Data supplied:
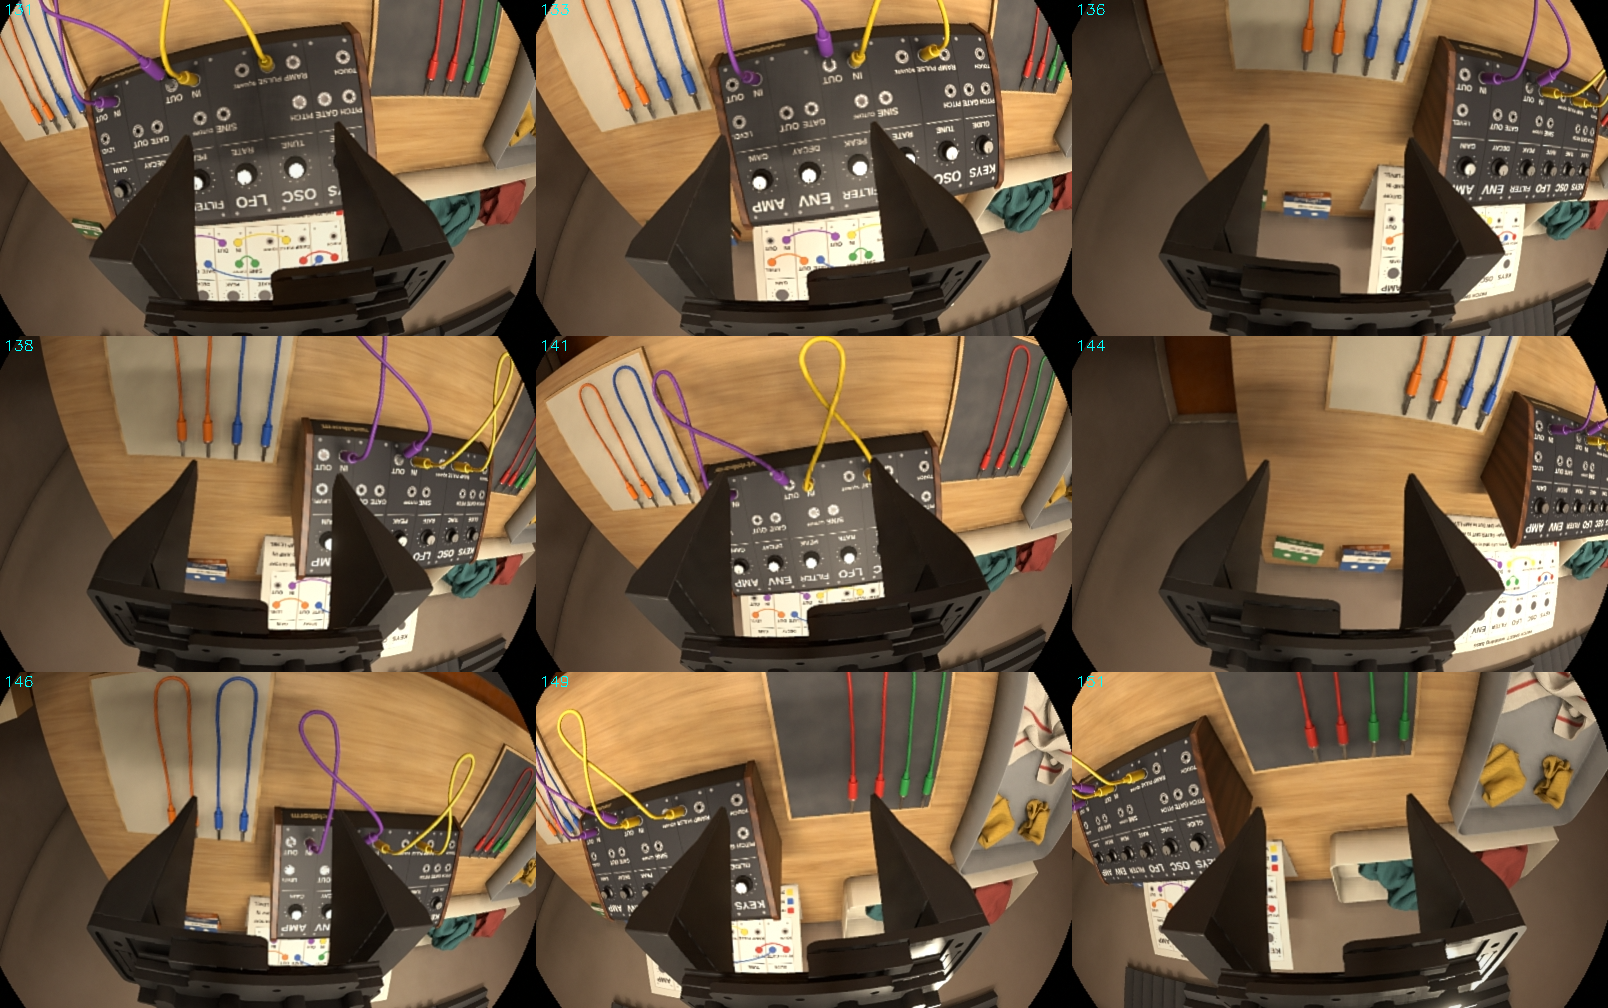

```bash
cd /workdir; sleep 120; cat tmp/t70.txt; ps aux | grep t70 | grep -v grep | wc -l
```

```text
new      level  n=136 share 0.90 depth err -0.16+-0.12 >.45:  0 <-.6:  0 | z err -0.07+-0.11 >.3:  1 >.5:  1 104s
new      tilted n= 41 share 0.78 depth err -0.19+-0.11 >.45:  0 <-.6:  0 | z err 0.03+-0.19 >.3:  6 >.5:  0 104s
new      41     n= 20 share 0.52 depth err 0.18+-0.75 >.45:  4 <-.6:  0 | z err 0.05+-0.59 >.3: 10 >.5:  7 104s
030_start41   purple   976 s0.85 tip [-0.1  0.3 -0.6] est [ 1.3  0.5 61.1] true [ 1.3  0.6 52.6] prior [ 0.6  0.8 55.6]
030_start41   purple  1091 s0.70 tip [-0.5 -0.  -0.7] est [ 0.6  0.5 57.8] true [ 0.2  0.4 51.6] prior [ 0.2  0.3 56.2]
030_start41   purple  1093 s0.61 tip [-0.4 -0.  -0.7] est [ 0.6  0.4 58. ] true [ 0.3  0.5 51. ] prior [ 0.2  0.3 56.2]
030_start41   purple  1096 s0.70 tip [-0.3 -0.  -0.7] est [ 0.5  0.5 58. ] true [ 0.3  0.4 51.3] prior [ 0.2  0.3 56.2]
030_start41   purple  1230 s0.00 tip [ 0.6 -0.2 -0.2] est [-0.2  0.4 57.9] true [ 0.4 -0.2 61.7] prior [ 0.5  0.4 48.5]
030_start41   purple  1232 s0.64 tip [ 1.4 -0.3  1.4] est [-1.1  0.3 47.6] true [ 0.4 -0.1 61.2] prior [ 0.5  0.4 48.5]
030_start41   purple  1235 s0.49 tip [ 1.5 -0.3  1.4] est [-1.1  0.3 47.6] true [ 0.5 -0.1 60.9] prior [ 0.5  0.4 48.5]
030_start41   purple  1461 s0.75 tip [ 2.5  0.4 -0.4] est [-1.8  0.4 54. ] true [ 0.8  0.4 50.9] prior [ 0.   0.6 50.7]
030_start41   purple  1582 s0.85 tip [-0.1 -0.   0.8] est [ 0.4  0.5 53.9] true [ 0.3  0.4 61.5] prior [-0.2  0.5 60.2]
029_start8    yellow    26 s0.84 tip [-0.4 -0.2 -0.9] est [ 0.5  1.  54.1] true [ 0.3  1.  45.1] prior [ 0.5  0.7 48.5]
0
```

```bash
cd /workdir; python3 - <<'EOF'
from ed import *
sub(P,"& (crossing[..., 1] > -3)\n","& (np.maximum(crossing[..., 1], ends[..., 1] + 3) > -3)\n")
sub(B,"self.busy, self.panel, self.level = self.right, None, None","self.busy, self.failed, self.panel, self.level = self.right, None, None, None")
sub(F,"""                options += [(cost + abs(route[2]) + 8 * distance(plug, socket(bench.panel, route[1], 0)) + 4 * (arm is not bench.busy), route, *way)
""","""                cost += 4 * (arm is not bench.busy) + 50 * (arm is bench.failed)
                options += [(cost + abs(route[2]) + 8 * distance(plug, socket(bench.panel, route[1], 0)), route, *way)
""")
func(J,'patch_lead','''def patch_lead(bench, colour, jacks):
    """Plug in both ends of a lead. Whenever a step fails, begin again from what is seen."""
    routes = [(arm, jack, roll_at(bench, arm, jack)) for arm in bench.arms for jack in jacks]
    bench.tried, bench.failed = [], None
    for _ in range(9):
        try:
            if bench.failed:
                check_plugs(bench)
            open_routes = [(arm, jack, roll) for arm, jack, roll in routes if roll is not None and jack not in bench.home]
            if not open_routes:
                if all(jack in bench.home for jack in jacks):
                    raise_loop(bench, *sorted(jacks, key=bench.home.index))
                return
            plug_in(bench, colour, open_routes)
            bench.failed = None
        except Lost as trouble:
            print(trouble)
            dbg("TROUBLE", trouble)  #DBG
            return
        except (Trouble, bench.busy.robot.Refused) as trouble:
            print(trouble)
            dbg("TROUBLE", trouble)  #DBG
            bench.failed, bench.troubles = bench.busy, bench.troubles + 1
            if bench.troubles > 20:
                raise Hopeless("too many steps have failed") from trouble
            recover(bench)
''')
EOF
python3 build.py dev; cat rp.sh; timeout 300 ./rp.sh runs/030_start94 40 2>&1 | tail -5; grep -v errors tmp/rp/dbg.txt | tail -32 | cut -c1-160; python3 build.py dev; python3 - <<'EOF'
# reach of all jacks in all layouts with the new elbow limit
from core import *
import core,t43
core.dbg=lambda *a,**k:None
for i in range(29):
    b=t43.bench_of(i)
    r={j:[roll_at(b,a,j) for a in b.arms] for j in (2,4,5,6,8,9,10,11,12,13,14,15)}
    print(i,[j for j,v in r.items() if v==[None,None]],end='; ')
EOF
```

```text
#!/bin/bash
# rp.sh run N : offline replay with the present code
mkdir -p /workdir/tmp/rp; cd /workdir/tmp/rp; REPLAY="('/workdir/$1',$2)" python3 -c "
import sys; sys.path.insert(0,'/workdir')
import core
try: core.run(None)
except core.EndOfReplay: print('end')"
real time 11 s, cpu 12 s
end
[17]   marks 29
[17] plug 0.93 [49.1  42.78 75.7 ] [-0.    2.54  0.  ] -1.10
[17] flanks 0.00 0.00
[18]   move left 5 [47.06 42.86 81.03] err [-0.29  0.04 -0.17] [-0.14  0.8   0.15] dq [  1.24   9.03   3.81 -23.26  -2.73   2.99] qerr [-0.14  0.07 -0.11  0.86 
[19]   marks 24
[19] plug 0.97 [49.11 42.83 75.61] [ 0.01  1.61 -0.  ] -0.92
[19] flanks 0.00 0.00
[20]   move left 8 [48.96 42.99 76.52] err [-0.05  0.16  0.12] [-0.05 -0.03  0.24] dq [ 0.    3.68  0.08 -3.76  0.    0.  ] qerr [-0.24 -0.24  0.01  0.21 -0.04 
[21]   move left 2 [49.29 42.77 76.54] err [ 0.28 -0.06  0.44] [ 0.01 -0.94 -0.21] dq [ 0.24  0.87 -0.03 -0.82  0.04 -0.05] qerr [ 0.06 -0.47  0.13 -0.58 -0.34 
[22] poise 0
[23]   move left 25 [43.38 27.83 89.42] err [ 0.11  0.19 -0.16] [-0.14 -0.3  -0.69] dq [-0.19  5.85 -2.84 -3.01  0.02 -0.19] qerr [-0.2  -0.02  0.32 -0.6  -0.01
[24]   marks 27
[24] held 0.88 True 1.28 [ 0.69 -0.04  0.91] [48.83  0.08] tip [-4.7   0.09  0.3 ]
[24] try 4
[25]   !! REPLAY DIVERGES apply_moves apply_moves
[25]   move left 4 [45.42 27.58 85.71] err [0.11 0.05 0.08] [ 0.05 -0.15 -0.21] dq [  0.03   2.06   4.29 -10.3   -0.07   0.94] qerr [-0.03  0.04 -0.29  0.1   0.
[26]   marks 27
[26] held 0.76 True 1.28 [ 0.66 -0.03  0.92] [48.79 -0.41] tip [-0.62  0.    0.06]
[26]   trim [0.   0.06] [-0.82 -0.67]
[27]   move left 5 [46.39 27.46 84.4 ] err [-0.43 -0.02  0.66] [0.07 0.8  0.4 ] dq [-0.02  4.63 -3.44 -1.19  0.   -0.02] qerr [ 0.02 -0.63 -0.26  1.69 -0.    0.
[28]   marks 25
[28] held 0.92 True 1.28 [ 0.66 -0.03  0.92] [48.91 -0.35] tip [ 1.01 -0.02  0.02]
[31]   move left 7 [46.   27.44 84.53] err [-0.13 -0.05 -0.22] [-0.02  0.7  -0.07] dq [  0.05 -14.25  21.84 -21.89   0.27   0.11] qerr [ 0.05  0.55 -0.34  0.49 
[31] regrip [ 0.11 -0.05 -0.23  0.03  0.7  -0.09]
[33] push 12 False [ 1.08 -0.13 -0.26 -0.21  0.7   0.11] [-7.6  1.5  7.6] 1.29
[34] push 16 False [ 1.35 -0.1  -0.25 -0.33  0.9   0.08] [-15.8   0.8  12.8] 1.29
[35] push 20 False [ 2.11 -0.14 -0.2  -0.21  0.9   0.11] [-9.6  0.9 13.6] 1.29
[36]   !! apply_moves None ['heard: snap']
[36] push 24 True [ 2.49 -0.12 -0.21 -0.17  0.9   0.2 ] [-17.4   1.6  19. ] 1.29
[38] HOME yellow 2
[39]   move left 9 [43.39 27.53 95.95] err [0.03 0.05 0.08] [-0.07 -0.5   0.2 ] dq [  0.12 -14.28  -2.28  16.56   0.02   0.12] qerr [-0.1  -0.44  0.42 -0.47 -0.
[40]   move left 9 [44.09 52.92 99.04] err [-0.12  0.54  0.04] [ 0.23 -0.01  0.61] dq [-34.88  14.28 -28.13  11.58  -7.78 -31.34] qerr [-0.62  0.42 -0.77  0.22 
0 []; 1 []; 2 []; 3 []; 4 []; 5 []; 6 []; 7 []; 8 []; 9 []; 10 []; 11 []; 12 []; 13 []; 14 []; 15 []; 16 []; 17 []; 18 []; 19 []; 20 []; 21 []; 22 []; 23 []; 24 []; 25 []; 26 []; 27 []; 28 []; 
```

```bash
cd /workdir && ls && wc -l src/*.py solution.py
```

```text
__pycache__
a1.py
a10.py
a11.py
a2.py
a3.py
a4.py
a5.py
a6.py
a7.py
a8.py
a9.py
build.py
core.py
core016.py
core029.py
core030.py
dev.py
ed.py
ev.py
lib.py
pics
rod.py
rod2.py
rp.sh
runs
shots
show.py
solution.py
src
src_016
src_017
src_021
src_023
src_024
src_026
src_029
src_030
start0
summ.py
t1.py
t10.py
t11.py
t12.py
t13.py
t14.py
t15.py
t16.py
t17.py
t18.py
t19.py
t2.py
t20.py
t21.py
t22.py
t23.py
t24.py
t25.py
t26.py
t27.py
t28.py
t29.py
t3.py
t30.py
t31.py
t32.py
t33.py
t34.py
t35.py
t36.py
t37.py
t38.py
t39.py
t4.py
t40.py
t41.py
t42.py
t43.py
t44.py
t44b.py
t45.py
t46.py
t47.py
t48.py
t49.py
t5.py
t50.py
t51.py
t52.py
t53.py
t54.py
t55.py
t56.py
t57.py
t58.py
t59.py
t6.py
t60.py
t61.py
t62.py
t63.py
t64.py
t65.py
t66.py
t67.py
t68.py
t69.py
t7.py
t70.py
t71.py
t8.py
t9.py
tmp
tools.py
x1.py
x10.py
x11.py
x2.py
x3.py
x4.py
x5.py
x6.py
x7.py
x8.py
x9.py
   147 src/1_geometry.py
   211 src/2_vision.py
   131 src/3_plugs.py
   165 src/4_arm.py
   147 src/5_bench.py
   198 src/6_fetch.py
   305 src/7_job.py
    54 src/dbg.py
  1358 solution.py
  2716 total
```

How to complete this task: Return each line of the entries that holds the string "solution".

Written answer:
cd /workdir && ls && wc -l src/*.py solution.py
solution.py
  1358 solution.py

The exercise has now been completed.